From the time when the expansion of the internet first made online fan communities viable in the 1990's, through the end of Springsteen's last tour 5 years ago, this was, to many of us, "how things worked." For sure, a distinct sense of entitlement, that the hours and immense expenses we'd incurred along the way somehow justified where we ended up in the arenas and stadiums. Many of us even allowed ourselves the conceit that Springsteen and his management team wanted this as well, to have a reliable base who would support the enterprise from Philadelphia to Fargo and beyond.

Part of the revelation of this past week of dynamically priced Springsteen ticket sales is the realization that, in the words of a Backstreets.com editiorial, "maybe the magic really is just tricks." Springsteen's manager Jon Landau finally broke the official silence in a statement quoted in The New York Times

In Detroit, a modest number of tickets are listed modestly above $1,000 each.

“In pricing tickets for this tour, we looked carefully at what our peers have been doing. We chose prices that are lower than some and on par with others.

"Regardless of the commentary about a modest number of tickets costing $1,000 or more, our true average ticket price has been in the mid-$200 range. I believe that in today’s environment, that is a fair price to see someone universally regarded as among the very greatest artists of his generation.”

In short, whatever conceits we so-called hard core fans might have had, we were wrong. For sure we are still welcome to attend: at the same (much higher) price and (lower) access level as anyone else. And, to be fair, in the absence of a fan club or ticket service, that's probably how it should be. After 100 shows, I'm not about to complain, either. The Boss, after all, calls the shots. 

Nor can I really argue with Landau's basic claim with respect to a "fair price." No matter that I can scrroll a good long while in that listed from Detroit before landing on something "in the mid-$200 range." No matter that Landau's "average" no doubt didn't include the Ticketmaster fees, the prices for re-sale tickets, nor the tickets that haven't yet sold at all. And no matter how much I sympathize with fans who are genuinely offended by the entire approach and who regard his mostly analytical statement as little more than a giant F-U to the fan communities.

Then again, Jon Landau doesn't have to buy his own tickets.

Today was the sale day for my home show in Detroit. Despite having multiple browser windows open -- one for each of us -- we didn't come close to sniffing a General Admission ticket. I pulled up lower bowl seats marked as $299.50 only to watch them disappear as I clicked on them, or have Ticketmaster tell me another fan had beaten me to them, or have Ticketmaster not allow me to buy them if they left a single seat unpurchased. Or I'd click on a pair and have it show up re-marked at $850. I finally found a pair on the side that stayed at $299.50 -- they even went down to $264.50 when it hit my cart -- and sighed that at least I'd be in the building. Then I realized the wheel chair seats were one row further back and bought one more at $285.40 after fees; my mother-in-law will be 90 by show time. Never too late to start.
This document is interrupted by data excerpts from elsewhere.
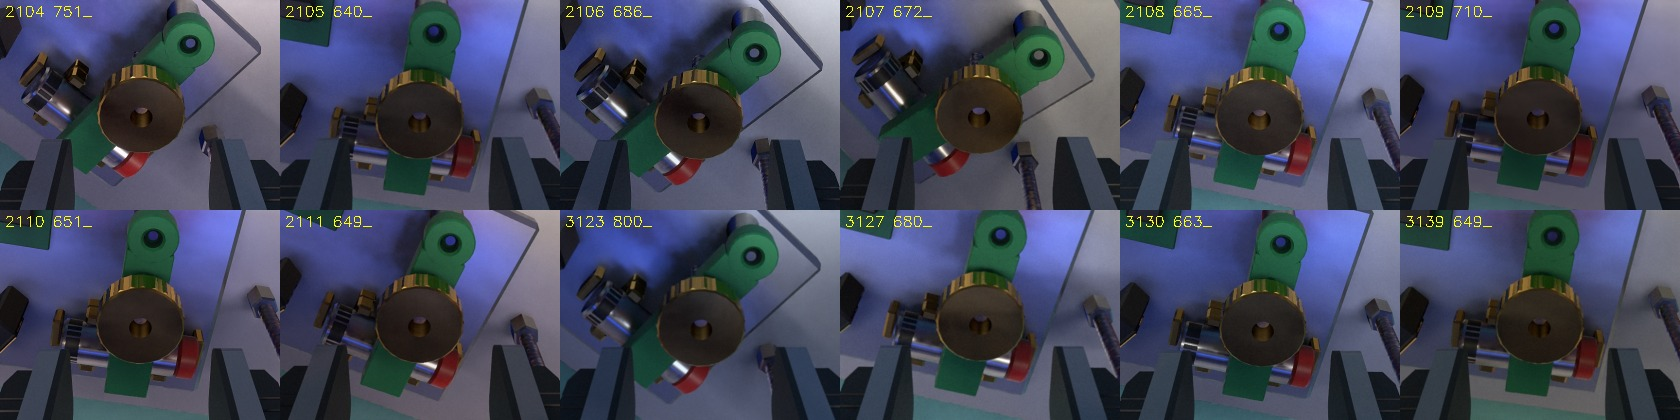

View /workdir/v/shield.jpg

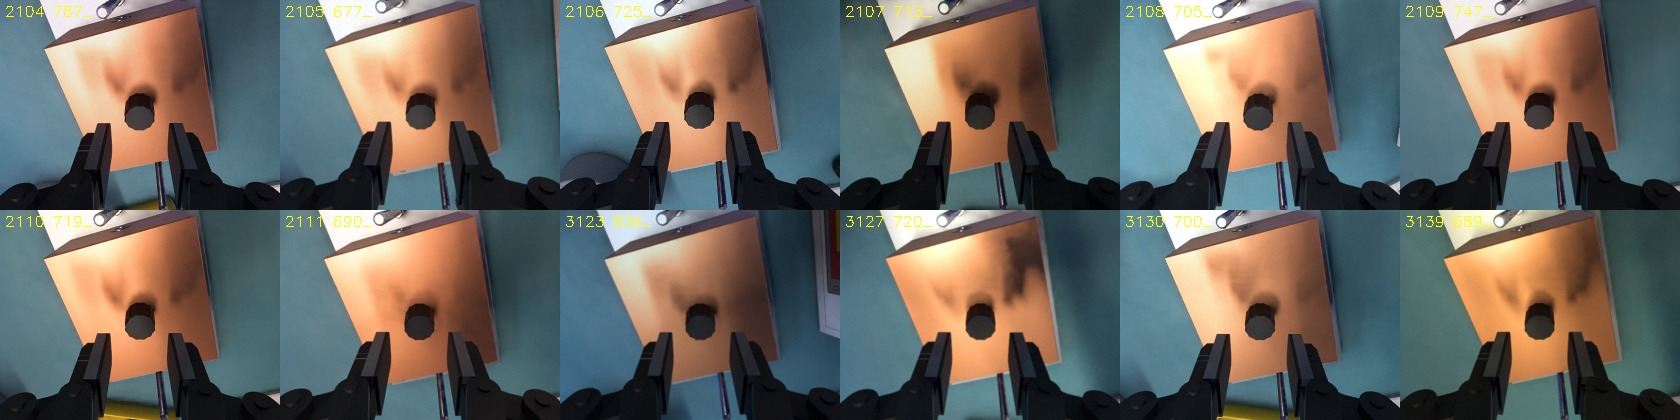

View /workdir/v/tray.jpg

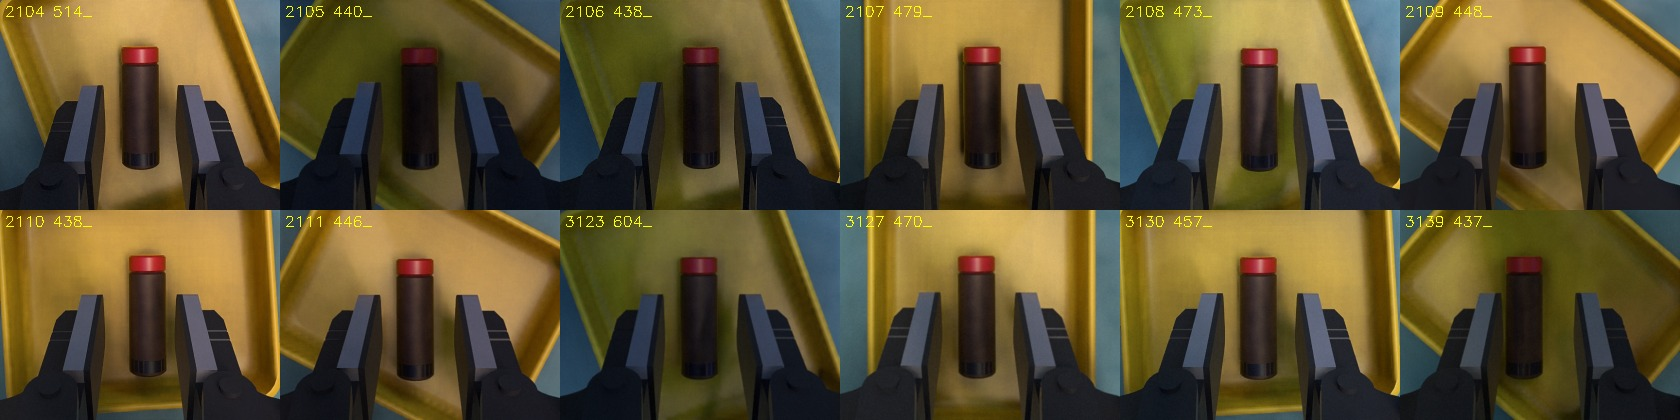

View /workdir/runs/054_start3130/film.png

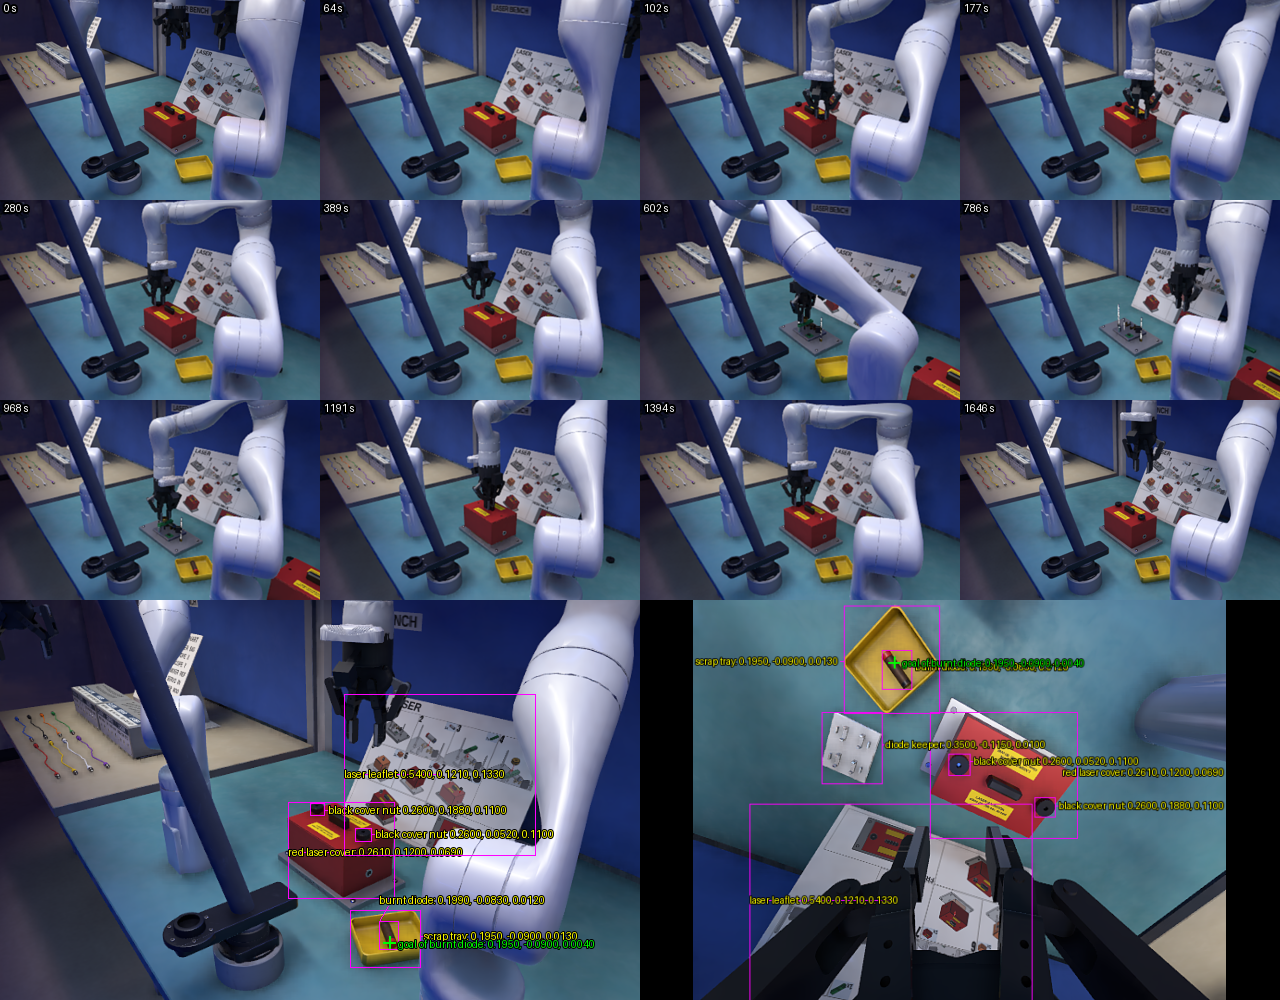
Elsewhere among friends, I saw vestiges. People helping out where they could, where the "verified fan" process didn't get in the way.


Now that the sale is over, it occurs to me that between my wife's account and my account, we could have purchased 8 tickets rather than our final tally of 3. That wheel-chair seat that I bought for my mother-in-law? I could have purchased the whole row. Whoever bought the rest of them wasted little time: They are now "verified resale" tickets listed at nearly $600 per ticket. 

Last night, Bruce made a surprise appearance with Bleachers at a show in New York City. Some of the online reaction was venomous: "How much were those tickets?" "How much was he paid?" But videos from inside the hall tell a somewhat different story. Hopefully that will be the story next year as well.